Quarto esquerdo
Depois de passarmos a porta de entrada, estamos no hall. À esquerda, encostado à parede, um armário antigo, castanho-escuro, baixo, com uma peça de cerâmica tão moderna que parece fazer gala da sua inutilidade. À direita, um bengaleiro que parece uma árvore seca.
Avançando uns passos e virando à esquerda, entramos na sala. Não é muito grande, quadrada. A mesa e as seis cadeiras de palhinha estão em bom estado. Na parede em frente, um aparador antigo: dois potes pequenos e várias molduras com fotografias.
Vale a pena, vale sempre a pena, ver as fotografias, especialmente quando estamos à vontade, sem a presença dos retratados. Da esquerda para a direita, há uma ordem que vai de tempos mais recentes para o passado, das cores até ao preto-e-branco. Aqui, está uma fotografia muito recente de três senhores de idade. Um deles é aquele que podemos ver, nesta mesma sala, sentado no sofá, morto. Outra fotografia com os mesmos homens um pouco mais novos, numa esplanada, fazendo um brinde para a câmara, sorrindo à ignorância da morte, sem perder tempo a pensar se será a última vez que brindam, como se fizesse sentido uma pessoa estar sempre a sorrir e a pensar que poderá ser a última vez. A fotografia mais antiga é a de um homem de chapéu, a olhar para uma distância.
Se nos sentarmos no sofá, ficaremos, então, ao lado do morto. O senhor Aguiar está morto. Foi há pouco tempo, estávamos nós a entrar em casa e ele a morrer. A televisão está desligada e a mão do senhor Aguiar está perto do comando. Esta não foi, portanto, a última vez que viu televisão.
Sentiu-se mal, uma impressão estranha que talvez fosse uma dor, um grito silencioso, a boca aberta do afogado que sente os pulmões a encherem-se de água. Estava sentado e ficou com a cabeça inclinada, na mesma atitude de sesta solitária em que vivia há uns anos, viúvo, com um sobrinho distante, um médico que não consegue sair do hospital, que dorme numa tenda de campanha, o sobrinho a quem batem palmas todos os dias às 22h na rua em que o tio acaba de morrer.

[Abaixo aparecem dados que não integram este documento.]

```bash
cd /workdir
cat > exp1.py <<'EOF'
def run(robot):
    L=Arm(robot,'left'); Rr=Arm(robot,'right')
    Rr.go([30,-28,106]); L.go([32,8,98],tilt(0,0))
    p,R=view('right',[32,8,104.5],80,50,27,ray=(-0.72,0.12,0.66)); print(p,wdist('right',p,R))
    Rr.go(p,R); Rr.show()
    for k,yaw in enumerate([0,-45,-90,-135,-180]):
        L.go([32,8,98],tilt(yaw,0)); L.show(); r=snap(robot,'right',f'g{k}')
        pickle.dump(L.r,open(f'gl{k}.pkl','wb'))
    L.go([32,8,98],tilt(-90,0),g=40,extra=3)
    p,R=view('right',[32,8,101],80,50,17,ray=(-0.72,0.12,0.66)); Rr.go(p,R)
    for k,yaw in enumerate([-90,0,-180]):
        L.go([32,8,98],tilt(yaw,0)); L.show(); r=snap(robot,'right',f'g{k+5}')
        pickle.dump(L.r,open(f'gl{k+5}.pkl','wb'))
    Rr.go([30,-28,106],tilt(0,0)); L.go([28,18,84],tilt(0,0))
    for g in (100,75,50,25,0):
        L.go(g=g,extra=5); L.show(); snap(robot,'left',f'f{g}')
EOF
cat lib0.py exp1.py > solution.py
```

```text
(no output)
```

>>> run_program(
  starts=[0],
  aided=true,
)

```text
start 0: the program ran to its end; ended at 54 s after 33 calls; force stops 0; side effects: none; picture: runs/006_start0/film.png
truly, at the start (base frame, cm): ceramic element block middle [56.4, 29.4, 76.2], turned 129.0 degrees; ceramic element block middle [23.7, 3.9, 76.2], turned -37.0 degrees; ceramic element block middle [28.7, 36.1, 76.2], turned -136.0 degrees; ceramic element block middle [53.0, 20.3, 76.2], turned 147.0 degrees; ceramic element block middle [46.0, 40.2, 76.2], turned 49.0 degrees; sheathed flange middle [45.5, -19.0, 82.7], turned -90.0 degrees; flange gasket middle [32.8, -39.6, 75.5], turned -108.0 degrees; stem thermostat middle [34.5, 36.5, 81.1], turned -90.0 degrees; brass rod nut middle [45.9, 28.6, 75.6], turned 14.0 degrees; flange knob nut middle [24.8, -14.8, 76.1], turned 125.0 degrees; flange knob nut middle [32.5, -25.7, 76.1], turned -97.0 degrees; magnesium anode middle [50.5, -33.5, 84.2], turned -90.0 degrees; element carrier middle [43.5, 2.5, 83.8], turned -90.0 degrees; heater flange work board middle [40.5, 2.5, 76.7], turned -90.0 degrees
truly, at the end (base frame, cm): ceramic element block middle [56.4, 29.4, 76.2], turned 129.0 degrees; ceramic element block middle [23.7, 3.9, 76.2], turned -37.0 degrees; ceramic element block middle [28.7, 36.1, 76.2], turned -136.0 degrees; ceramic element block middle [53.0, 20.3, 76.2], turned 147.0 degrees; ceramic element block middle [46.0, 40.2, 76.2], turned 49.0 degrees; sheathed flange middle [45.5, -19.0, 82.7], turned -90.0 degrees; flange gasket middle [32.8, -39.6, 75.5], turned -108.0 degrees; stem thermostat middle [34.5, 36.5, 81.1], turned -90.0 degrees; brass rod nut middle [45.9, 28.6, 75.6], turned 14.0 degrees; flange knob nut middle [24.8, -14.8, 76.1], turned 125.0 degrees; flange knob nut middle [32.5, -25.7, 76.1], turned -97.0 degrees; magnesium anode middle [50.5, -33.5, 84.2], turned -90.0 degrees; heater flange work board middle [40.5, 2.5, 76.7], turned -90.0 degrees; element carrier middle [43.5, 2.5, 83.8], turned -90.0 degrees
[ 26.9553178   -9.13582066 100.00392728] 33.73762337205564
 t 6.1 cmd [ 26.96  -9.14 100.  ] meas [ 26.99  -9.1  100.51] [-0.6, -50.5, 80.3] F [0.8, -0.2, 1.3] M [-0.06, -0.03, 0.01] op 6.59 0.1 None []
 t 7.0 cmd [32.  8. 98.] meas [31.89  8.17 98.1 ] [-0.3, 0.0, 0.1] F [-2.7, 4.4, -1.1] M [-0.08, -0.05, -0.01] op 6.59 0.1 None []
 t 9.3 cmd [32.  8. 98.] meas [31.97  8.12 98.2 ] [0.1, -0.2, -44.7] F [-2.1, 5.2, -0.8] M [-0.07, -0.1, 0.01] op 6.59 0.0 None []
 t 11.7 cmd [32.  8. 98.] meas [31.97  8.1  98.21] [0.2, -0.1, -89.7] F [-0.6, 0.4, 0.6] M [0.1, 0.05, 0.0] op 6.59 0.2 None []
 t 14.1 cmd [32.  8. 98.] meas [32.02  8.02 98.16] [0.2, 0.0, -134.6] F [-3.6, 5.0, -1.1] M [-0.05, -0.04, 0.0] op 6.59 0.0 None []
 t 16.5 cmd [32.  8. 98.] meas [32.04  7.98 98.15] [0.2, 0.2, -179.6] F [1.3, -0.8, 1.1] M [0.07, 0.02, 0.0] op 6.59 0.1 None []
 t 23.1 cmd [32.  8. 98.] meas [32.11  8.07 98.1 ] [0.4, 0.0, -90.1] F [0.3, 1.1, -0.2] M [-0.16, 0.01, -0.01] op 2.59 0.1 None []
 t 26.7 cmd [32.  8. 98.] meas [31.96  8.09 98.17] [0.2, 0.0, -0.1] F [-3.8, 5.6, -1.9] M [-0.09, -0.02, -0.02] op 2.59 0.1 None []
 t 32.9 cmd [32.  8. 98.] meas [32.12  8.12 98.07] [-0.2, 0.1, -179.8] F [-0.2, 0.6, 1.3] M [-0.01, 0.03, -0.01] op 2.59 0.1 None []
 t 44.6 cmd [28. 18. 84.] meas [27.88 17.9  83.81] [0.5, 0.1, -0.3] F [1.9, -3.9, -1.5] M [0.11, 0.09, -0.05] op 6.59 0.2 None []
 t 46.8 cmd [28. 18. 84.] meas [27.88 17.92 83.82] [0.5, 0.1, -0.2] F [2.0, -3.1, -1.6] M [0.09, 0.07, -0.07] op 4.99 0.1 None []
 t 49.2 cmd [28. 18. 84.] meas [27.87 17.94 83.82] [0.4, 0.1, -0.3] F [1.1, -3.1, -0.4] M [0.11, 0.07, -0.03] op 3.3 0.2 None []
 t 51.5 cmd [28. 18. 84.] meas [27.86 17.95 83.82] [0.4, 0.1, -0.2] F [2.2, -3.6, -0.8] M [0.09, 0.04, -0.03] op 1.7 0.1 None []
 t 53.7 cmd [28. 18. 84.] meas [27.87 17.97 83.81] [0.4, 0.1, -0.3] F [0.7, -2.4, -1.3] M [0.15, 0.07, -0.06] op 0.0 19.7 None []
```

O senhor Aguiar tinha passado os últimos dias com medo do vírus, desinfectando tudo, incluindo algum correio que ficava ilegível ou destruído. Não queria morrer, ainda tinha coisas para fazer, coisas que gostaria de fazer pela penúltima vez.
Os vizinhos raramente o vêem, pelo que ainda levarão algum tempo a lembrar-se de que vive ali alguém. O sobrinho irá ficar preocupado, quando, daqui a dois dias, ligar e ninguém atender. Irá usar a chave, entrar em casa e chamar pelo tio, de máscara e de luvas, por não querer contaminá-lo.